Moreover, is there a duty to disclose to the public whether the Shariah authorities chosen by a U.S. financial institution have ever issued authoritative rulings on matters that would implicate discrimination or violence against non-Muslims and non-Shariah-compliant Muslims? Is it important that a financial institution’s Shariah authority relies on the Shariah rulings of authorities who have called for a worldwide Islamic Caliphate ruled by Shariah? Further, when the Shariah authorities rule that investment in a military or weapons industry are forbidden by Shariah, is it important for the U.S. financial institution to disclose to the reasonable post-9/11 investor whether there is such a Shariah ban on investments by Muslims in Muslim military industries for weapons to be sold to Muslim regimes?[250]

In this context, the Nike case discussed above takes on a whole new dimension. Recall that Nike, an Oregon corporation, was sued in California under its Unfair Competition Law arguing the Nike’s public statements in defense of its labor practices abroad were actionable.[251] The California Supreme Court was not inclined to restrict the statute’s reach and rejected Nike’s argument that its First Amendment Free Speech rights were violated. Nike had argued that the extension of such business fraud statutes to generic discussions by companies that have more to do with social commentary on issues of public importance than promoting the sale of specific goods and services is to effectively deny First Amendment protections to U.S. businesses. In effect, after being attacked publicly in the media and having chosen to open its corporate mouth in its own defense, Nike had invited the lawsuit under California’s Draconian consumer fraud statute. The company could have continued to litigate the case for years, attempting to prove that it had spoken truthfully about its offshore labor practices, but it understood that every new twist and turn in the litigation would amount to millions of dollars in bad publicity for a company that spent millions trying to build and maintain its brand.

Instructive is the language the court used:

The issue here is whether defendant corporation’s false statements are commercial or noncommercial speech for purposes of constitutional free speech analysis under the state and federal Constitutions. Resolution of this issue is important because commercial speech receives a lesser degree of constitutional protection than many other forms of expression, and because governments may entirely prohibit commercial speech that is false or misleading.

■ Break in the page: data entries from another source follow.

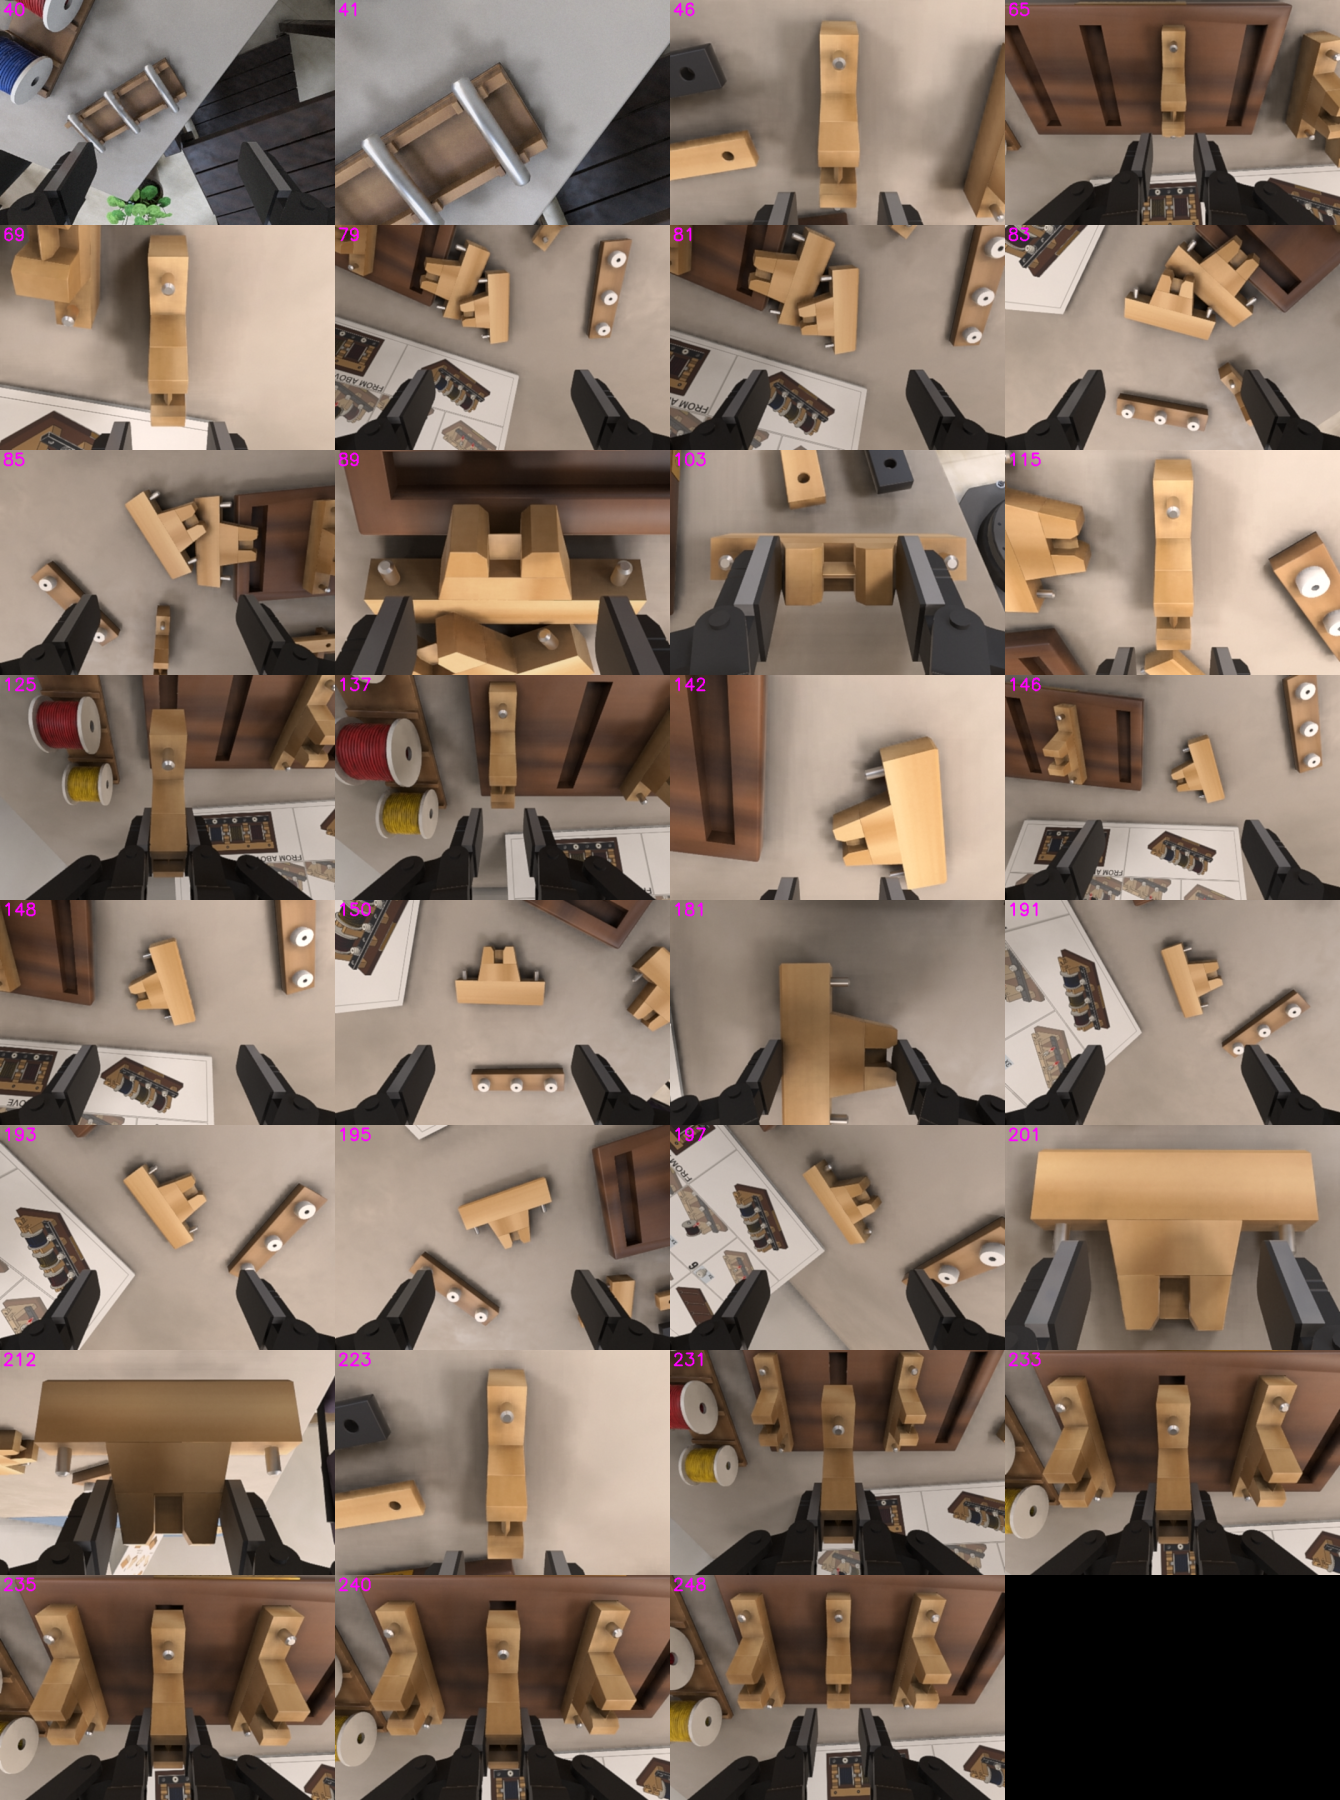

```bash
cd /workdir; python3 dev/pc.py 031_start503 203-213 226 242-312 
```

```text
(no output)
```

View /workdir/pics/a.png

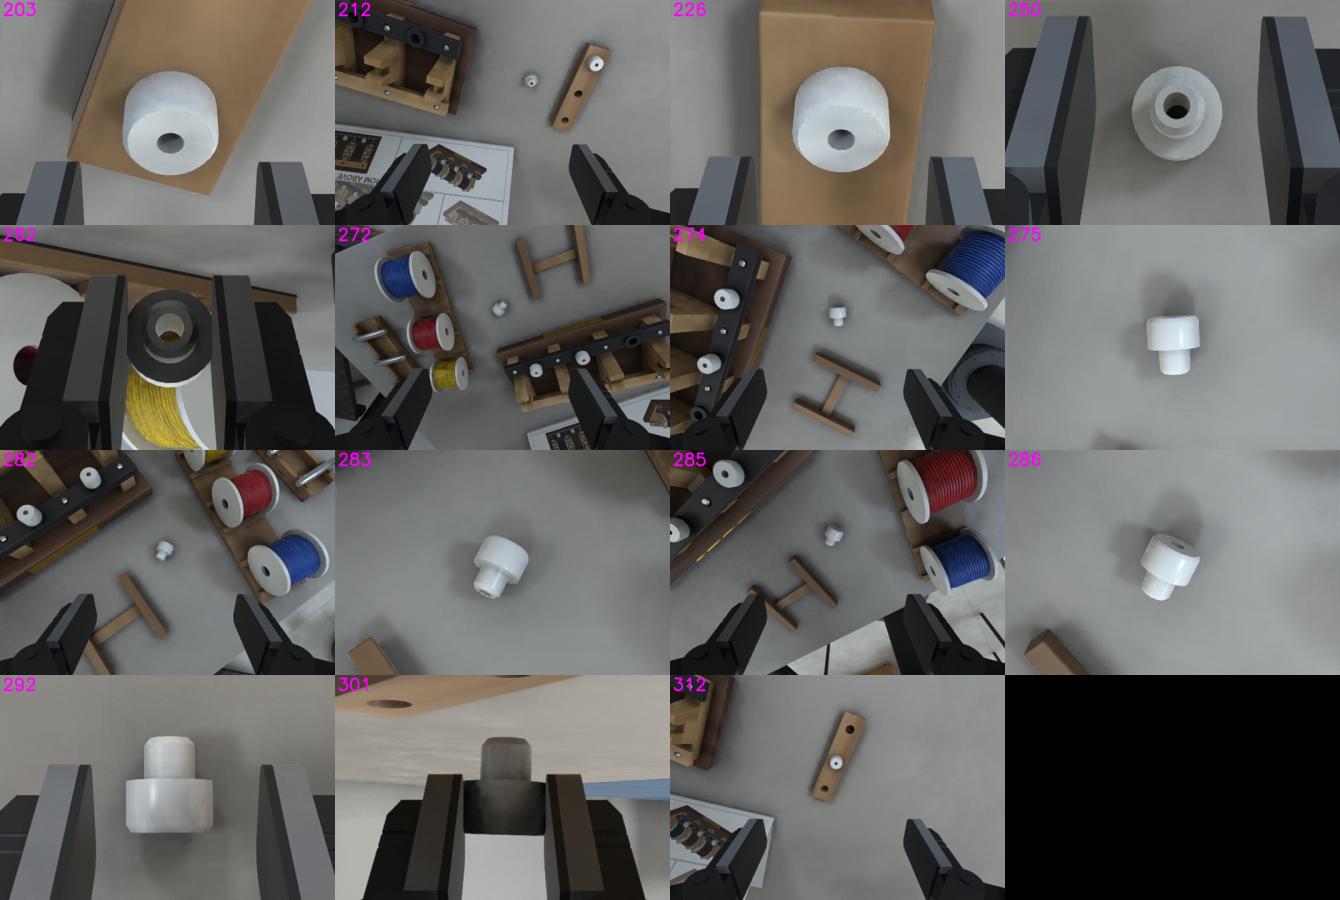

Because the messages in question were directed by a commercial speaker to a commercial audience, and because they made representations of fact about the speaker’s own business operations for the purpose of promoting sales of its products, we conclude that these messages are commercial speech for purposes of applying state laws barring false and misleading commercial messages. Because the Court of Appeal concluded otherwise, we will reverse its judgment.

Our holding, based on decisions of the United States Supreme Court, in no way prohibits any business enterprise from speaking out on issues of public importance or from vigorously defending its own labor practices. It means only that when a business enterprise, to promote and defend its sales and profits, makes factual representations about its own products or its own operations, it must speak truthfully. Unlike our dissenting colleagues, we do not consider this a remarkable or intolerable burden to impose on the business community. We emphasize that this lawsuit is still at a preliminary stage, and that whether any false representations were made is a disputed issue that has yet to be resolved.[252]

When U.S. companies tout SCF as “ethical” and “socially responsible investing” or as simply innocuous “interest-free” and “vice-free” investing, does this amount to consumer fraud? In California at least, the groundwork for an affirmative finding has been prepared.